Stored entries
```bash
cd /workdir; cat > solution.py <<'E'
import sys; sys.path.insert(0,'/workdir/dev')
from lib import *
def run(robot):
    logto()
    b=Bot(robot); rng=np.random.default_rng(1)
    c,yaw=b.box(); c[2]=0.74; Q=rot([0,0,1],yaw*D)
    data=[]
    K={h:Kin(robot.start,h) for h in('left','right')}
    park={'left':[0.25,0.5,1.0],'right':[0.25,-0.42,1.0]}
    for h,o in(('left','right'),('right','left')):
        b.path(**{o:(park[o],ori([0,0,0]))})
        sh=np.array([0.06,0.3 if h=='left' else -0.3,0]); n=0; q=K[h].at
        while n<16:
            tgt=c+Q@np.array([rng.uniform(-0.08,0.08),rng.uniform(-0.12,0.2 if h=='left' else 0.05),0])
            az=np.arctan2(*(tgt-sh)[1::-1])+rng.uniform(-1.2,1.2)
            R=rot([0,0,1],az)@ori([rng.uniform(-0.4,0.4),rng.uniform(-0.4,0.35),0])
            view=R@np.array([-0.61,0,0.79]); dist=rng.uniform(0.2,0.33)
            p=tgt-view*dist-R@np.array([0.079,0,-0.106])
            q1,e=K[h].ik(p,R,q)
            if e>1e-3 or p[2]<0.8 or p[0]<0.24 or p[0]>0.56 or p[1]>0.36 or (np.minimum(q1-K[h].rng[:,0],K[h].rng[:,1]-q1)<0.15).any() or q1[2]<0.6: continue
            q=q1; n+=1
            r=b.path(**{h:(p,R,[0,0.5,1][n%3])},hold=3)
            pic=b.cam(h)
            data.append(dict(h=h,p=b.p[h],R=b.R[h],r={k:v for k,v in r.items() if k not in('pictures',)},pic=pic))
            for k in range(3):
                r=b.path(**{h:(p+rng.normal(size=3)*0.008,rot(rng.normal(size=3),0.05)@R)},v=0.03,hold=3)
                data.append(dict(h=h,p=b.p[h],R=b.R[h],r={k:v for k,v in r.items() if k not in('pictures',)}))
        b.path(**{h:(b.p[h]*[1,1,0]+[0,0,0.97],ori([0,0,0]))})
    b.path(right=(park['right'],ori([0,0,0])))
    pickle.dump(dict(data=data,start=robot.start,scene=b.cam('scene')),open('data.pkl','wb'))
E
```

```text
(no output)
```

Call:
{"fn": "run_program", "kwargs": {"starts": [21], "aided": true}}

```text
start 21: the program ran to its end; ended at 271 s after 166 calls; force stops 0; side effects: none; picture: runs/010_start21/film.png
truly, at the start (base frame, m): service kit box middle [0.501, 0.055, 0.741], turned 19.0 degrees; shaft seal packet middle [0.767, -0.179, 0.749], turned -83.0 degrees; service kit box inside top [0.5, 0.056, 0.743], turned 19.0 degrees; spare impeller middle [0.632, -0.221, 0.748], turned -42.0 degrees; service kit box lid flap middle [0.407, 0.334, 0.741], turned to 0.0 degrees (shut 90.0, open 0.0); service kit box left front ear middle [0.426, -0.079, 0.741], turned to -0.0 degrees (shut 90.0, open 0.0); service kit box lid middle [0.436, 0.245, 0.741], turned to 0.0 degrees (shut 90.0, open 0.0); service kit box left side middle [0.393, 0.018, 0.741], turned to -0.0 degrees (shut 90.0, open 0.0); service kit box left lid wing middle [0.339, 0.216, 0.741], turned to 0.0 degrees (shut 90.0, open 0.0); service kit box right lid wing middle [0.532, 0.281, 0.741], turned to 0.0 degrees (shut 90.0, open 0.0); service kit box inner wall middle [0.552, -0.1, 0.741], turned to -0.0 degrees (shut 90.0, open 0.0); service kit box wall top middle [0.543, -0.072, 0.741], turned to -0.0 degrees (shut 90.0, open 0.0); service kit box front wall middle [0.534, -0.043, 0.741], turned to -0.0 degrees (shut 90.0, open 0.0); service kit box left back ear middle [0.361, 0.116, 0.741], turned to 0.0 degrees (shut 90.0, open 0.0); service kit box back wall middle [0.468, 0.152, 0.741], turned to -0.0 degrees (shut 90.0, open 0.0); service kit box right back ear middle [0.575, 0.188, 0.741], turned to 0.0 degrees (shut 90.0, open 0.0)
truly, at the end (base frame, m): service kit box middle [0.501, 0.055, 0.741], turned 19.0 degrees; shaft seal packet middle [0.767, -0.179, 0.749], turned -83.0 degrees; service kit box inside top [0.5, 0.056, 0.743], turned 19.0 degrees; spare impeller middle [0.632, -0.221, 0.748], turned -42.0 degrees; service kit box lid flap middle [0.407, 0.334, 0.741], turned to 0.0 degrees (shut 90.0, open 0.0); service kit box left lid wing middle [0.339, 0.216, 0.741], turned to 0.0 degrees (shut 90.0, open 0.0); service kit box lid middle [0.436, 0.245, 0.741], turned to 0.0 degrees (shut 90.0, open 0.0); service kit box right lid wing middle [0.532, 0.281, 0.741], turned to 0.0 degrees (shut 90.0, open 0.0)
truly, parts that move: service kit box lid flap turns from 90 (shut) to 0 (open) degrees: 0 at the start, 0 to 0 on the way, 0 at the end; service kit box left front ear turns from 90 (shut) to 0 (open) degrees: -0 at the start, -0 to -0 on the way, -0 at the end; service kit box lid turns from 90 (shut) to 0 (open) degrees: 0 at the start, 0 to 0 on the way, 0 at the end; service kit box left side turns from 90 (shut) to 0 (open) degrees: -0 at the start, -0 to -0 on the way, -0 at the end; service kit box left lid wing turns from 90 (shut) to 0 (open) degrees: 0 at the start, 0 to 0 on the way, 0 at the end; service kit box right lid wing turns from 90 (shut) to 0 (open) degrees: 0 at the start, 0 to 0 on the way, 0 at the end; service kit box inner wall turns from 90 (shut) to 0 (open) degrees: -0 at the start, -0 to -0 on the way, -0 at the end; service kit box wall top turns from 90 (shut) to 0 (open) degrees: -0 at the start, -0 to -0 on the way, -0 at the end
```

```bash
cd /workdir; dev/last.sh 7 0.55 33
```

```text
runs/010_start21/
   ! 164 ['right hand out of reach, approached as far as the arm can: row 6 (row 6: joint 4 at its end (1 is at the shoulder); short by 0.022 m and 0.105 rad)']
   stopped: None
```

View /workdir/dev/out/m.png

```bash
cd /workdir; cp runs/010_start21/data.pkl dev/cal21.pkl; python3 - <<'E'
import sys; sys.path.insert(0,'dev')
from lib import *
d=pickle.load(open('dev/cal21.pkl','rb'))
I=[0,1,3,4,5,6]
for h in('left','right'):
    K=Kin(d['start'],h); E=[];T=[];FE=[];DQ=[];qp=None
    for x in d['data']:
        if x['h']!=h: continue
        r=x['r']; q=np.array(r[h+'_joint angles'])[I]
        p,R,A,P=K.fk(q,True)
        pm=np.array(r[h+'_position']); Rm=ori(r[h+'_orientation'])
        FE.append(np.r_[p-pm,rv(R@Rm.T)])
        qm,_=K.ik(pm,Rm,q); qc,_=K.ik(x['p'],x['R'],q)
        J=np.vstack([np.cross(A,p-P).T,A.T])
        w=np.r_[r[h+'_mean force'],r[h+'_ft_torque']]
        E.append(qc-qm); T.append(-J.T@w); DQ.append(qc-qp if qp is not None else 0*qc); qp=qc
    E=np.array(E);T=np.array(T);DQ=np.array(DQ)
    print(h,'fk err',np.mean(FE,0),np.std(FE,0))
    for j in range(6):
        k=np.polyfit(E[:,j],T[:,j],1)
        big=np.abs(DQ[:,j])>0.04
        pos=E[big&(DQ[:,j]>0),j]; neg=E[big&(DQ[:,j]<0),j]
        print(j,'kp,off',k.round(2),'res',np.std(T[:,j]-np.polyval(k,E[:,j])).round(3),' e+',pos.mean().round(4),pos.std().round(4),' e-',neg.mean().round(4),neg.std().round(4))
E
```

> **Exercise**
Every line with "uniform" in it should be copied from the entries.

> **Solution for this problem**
            tgt=c+Q@np.array([rng.uniform(-0.08,0.08),rng.uniform(-0.12,0.2 if h=='left' else 0.05),0])
            az=np.arctan2(*(tgt-sh)[1::-1])+rng.uniform(-1.2,1.2)
            R=rot([0,0,1],az)@ori([rng.uniform(-0.4,0.4),rng.uniform(-0.4,0.35),0])
            view=R@np.array([-0.61,0,0.79]); dist=rng.uniform(0.2,0.33)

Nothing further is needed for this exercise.